In New Zealand, Munida gregaria is most commonly found along the east coast of the South Island, particularly around Banks Peninsula and Otago . However, they have also been observed in Milford Sound, are occasionally seen around the southern parts of Cook Strait and the beaches of Nelson. They generally live along coastlines where there is a mixing of coastal and oceanic waters to provide a sufficiently rich supply of food.

There are many species of squat lobster, but M. gregaria is unusual in that it is only one of a very few of the Munida species that aggregate in large swarms. Adult M. gregaria live on the sea floor and grow to around 5 cm long. They have been found on the sea floor in the outer Marlborough Sounds and along the coastline from Cook Strait south to Campbell Island, where they have been observed at depths of 1000 m.

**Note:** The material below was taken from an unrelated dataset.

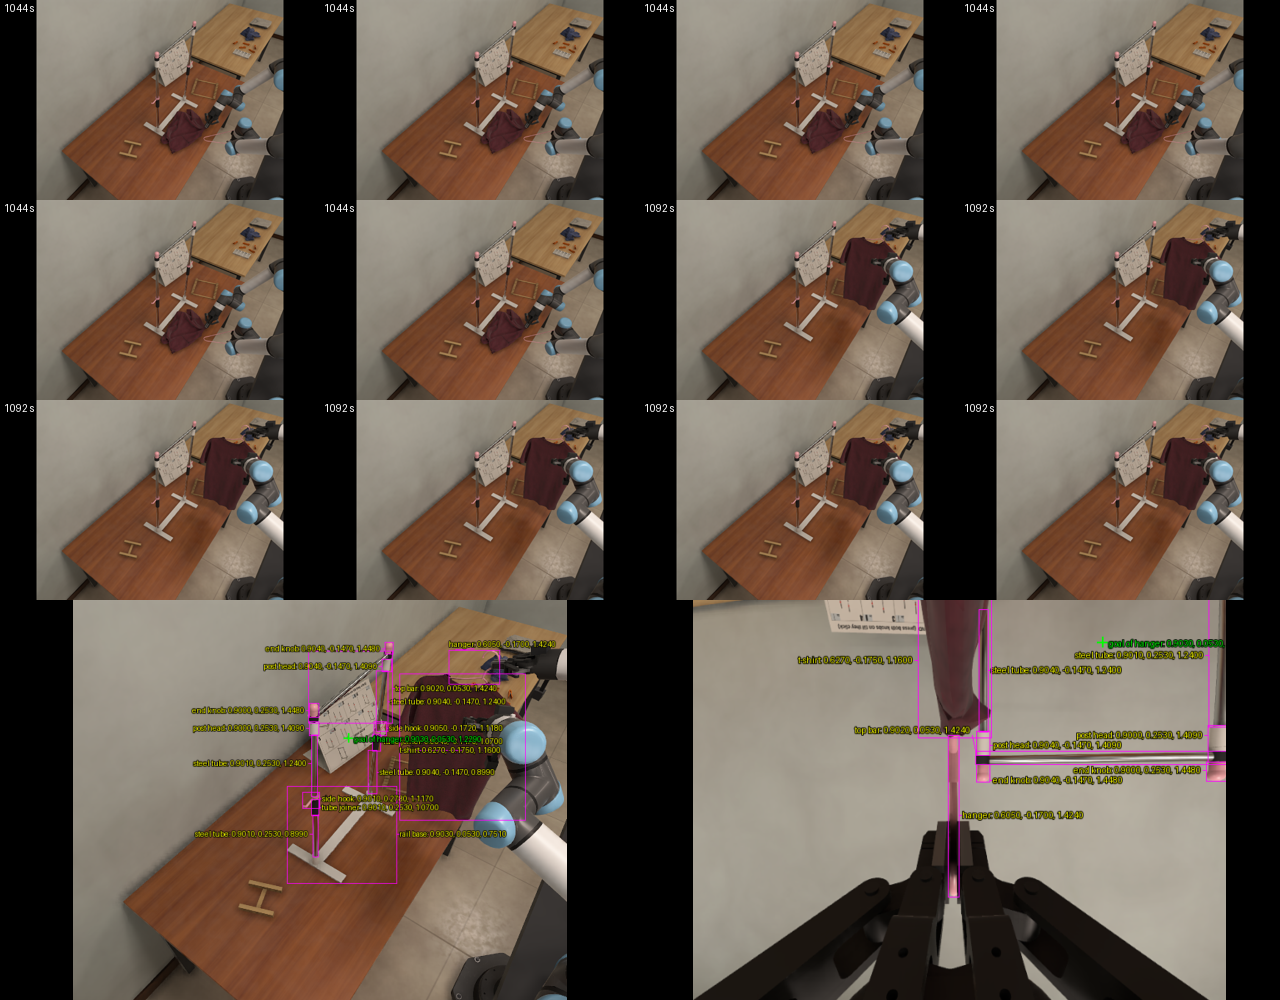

In New Zealand waters, the larvae of M. gregaria undergo 5 stages of larval development from mid-winter until the postlarval metamorphosis in spring, when they form large swarms on the surface and heaped up on beaches. They come inshore in large numbers during this phase of their life-cycle, seeking suitable habitat. Some aggregations seen from the air have been in bands up to 10 m wide but 5 km long; formation of shoals varies from year to year, with little or no shoaling observed every 3 to 5 years. The post-larval stage typically lasts until February when the animals begin the benthic phase of their life-cycle and settle on the sea floor. Adults that settle on the bottom may live for 2 or 3 years.